Expressions researched:
"Dehantara means" |"Dehantaram means"

Lectures

Bhagavad-gita As It Is Lectures

Dehāntara means accepting another body.
Lecture on BG 2.13 -- Mombassa, September 13, 1971:

So Kṛṣṇa is giving instruction in the Bhagavad-gītā that "I" within the body is there. And the "I," or the spirit soul, that is changing the body. Dehino 'smin yathā dehe (BG 2.13). How changing? Just like a baby. A baby grows to become a child, a child grows to become a youth. Boy, a boy grows to become youth, a youth grows to become old man. So this change is not of that "I." It is a change of the outward body, which is known as shirt and coat. Just like you have coat and you have shirt also. But when the coat is not useful, you cannot use anymore, you throw away the coat, you keep your shirt, then again you find out another coat. Similarly, the living entity, the living force within this coat, body and mind, there is the soul. The soul is changing one coat to another. Similarly, tathā dehāntara-prāptiḥ (BG 2.13). Dehāntara means accepting another body. The soul is changing dresses. Sometimes this human form of body, sometimes the cat's form of body, dog's form of body, tree's form of body, beast form of body, demigod form of body, in this way. The same soul. Tathā dehāntara-prāptir dhīras tatra na muhyati (BG 2.13). So try to understand this. This is the basic principle of spiritual knowledge. If you understand yourself, then you understand God very easily. Because we are part and parcel of God. So if I understand myself... Suppose if I am gold, so I am gold part and parcel of the supreme gold. Therefore, if I can understand myself, then I can understand the supreme.

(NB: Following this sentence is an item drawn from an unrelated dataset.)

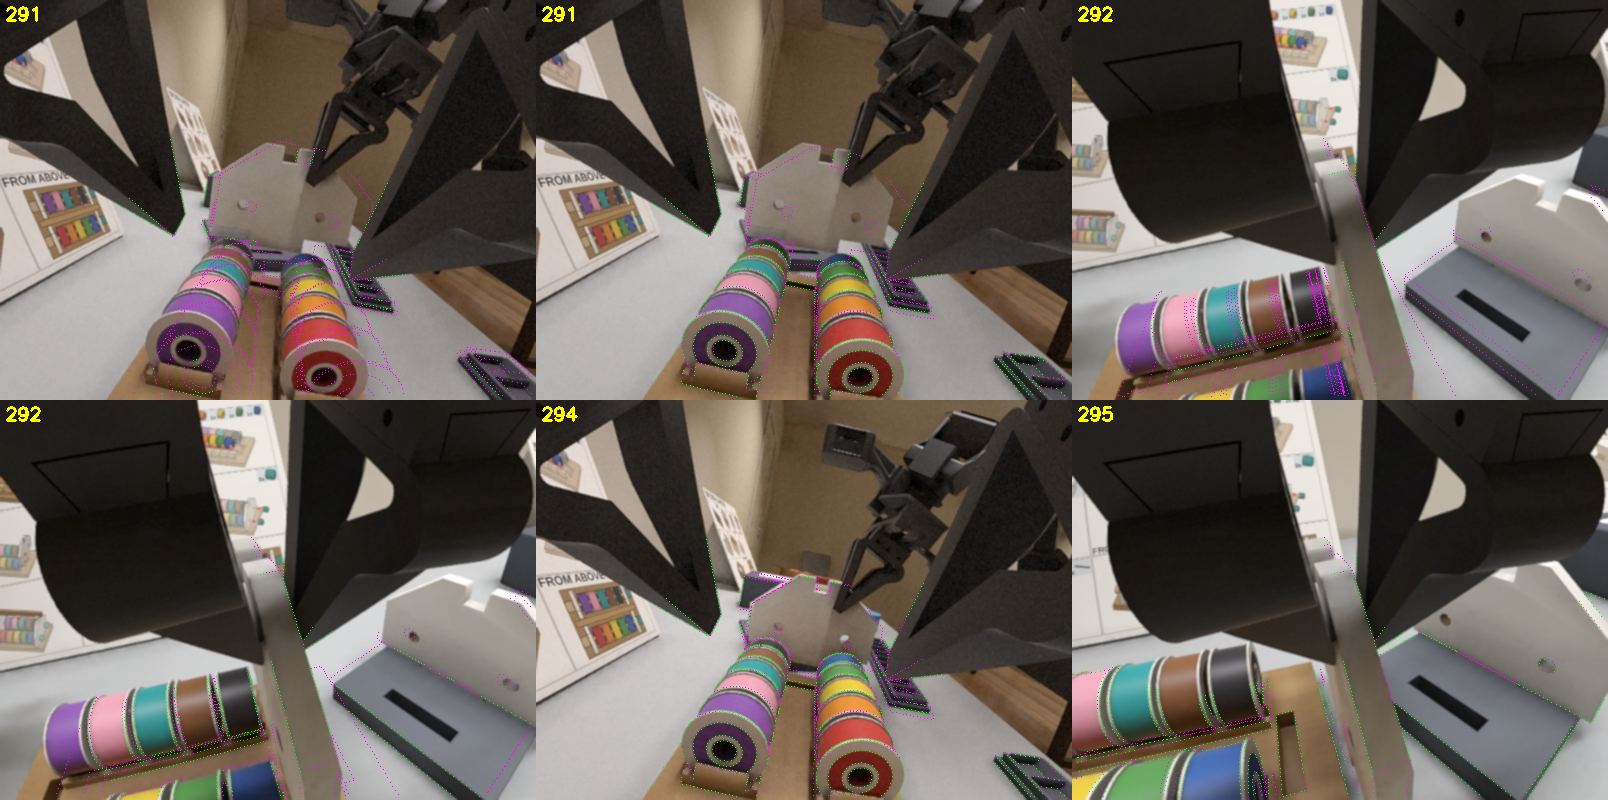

Srimad-Bhagavatam Lectures

Dehāntaram means you have to accept another body.
Lecture on SB 1.8.25 -- Los Angeles, April 17, 1973:

Tyaktvā dehaṁ punar janma naiti mām eti kaunteya (BG 4.9). If you become advanced in Kṛṣṇa consciousness, then the result will be, after giving up this body, Kṛṣṇa says, tyaktvā deham, after giving up this body, punar janma naiti, you don't take birth again in this material world. That is wanted. Suppose I am very comfortable at the present moment. My body is kept in a very comfortable position, but there is death, and there is another birth. So after giving up this body, if I get the body of a cat and dog, then what is the meaning of this comfortable position? Because death is sure, and janmāntaṁ tataḥ dehāntaram. Dehāntaram means you have to accept another body. If you do not know what kind of body you are going to get... You can know it. That is stated in the śāstra, that if you have got such and such mentality, you get such and such body. So in a comfortable position, if I keep myself in the dog's mentality, then I am going to get my next life as dog. Then what is the value of this comfortable position? I may be in comfortable position for twenty years, thirty years, fifty years, or utmost, one hundred years. And after that comfortable position, when I give up this body, if, due to my mentality, I become a cat and dog and mouse, then what is the benefit of this comfortable position?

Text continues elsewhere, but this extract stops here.